Kamu borçlarında tecil uygulaması
Kamu borçlusunun borcunu vadesinde ödemesi yahut malvarlığına haciz tatbiki veya hacizli mallarının paraya çevrilmesi, onu zor durumda bırakabilir, faaliyetini sürdüremez ve borçlarını ödeyemez hale getirebilir. Özellikle iyi niyetli borçluların kamu borcunu ödeme yeteneğinin muhafazası, mükellefiyetinin devamının sağlanması önemlidir. (Zaten ve özellikle vergi, kümesteki kazı öldürmeyi değil, yolmayı amaçlar.) Bu amaçla kanun koyucu, 6183 sayılı Amme Alacaklarının Tahsil Usulü Hakkında Kanunun 48. Maddesinde “tecil” müessesesini düzenlemiştir. Tecil müessesinin amacı, borçluların borçlarını ödemelerinde kolaylık sağlanması, idarenin de belli esneklik içerisinde alacaklarına kavuşmasını temindir.
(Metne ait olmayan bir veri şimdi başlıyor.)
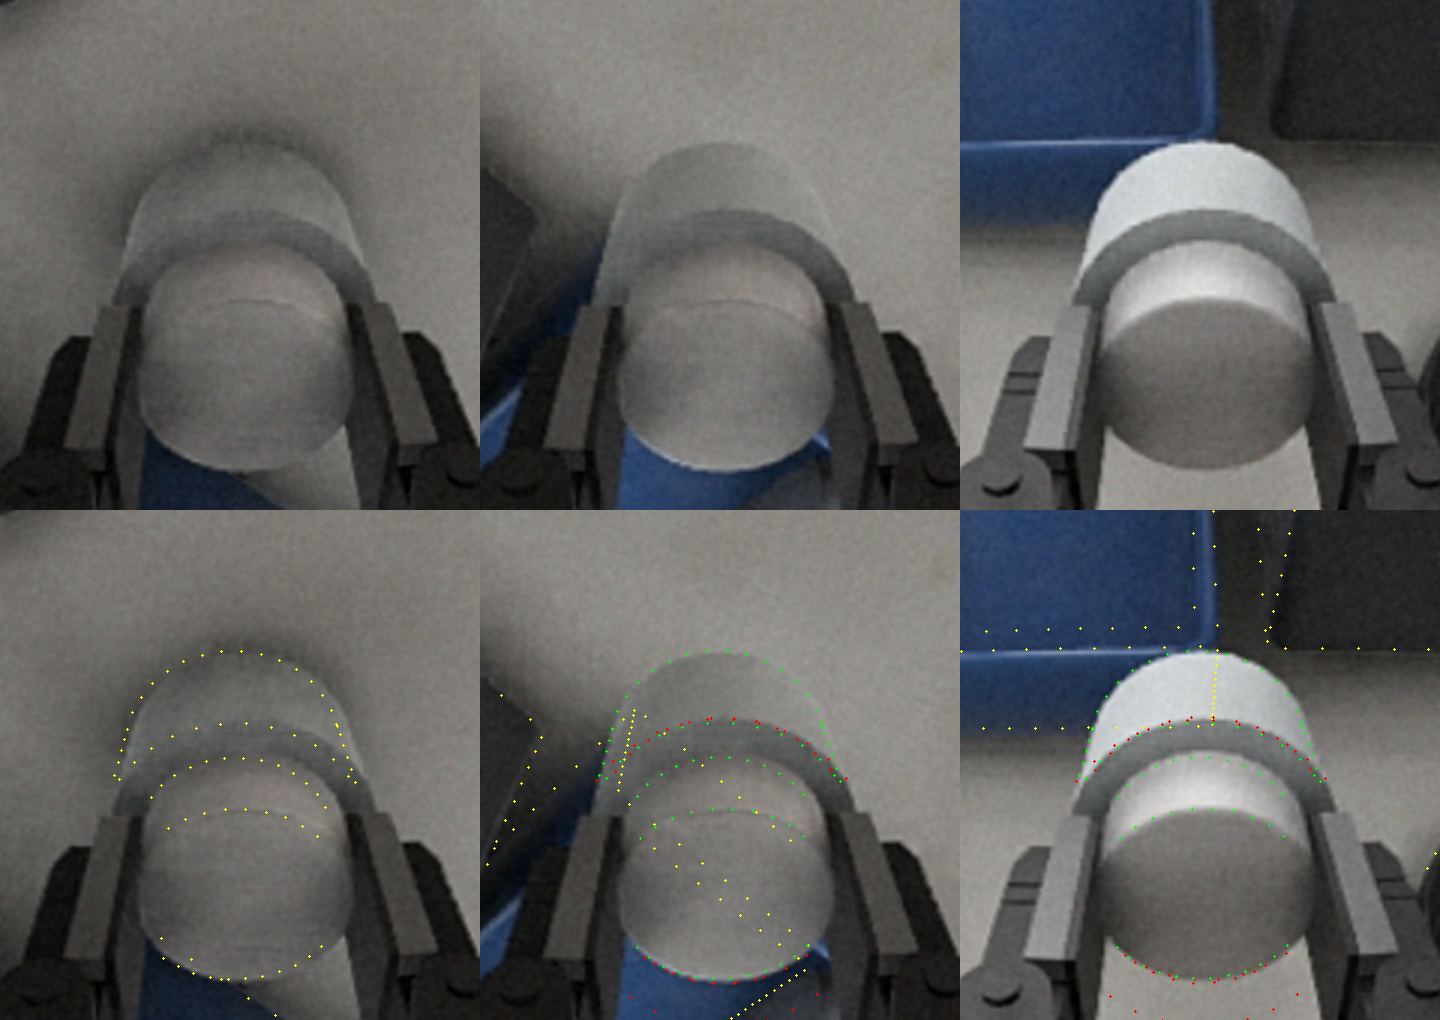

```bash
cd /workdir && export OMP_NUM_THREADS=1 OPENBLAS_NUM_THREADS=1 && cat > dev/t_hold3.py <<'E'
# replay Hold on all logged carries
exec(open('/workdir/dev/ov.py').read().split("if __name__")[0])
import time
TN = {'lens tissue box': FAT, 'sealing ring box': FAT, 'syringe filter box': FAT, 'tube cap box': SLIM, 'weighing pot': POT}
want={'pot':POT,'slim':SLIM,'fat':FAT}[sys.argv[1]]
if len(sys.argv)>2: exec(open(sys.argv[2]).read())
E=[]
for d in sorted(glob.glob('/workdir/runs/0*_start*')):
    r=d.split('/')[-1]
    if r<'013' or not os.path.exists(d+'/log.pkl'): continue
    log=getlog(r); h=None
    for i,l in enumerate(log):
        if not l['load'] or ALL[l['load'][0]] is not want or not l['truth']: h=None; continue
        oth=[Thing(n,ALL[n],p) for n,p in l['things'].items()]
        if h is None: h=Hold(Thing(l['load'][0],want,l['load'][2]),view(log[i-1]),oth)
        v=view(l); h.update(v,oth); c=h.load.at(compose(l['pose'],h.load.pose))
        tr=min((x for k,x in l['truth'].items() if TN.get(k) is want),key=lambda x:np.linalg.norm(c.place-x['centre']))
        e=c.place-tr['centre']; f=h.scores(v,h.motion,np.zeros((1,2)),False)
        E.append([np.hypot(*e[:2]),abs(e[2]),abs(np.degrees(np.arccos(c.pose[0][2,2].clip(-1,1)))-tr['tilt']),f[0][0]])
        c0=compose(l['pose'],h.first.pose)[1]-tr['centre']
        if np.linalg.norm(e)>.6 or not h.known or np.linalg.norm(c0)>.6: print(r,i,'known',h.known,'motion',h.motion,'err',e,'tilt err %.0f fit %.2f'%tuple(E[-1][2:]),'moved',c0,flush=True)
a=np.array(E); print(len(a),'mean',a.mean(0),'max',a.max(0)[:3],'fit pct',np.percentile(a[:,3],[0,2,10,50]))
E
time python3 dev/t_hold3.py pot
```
Anılan maddeye göre; “Kamu borcunun vadesinde ödenmesi veya haczin tatbiki veyahut haczolunmuş malların paraya çevrilmesi amme borçlusunu çok zor duruma düşürecekse, borçlu tarafından yazı ile istenmiş ve teminat gösterilmiş olmak şartıyla, alacaklı kamu idaresince veya yetkili kılacağı makamlarca; kamu alacağı 36 ayı geçmemek üzere ve faiz alınarak tecil olunabilir.
Görüldüğü gibi maddede tecil için, “çok zor durum”, “yazılı talep” ve “teminat gösterme” koşulları birlikte aranmıştır.
Tecil talebini kabul edip etmemek, tecil süresini ve ödeme vadeleri belirlemek konusunda tecil makamı yetkilidir ve bu konuda takdir hakkına sahiptir.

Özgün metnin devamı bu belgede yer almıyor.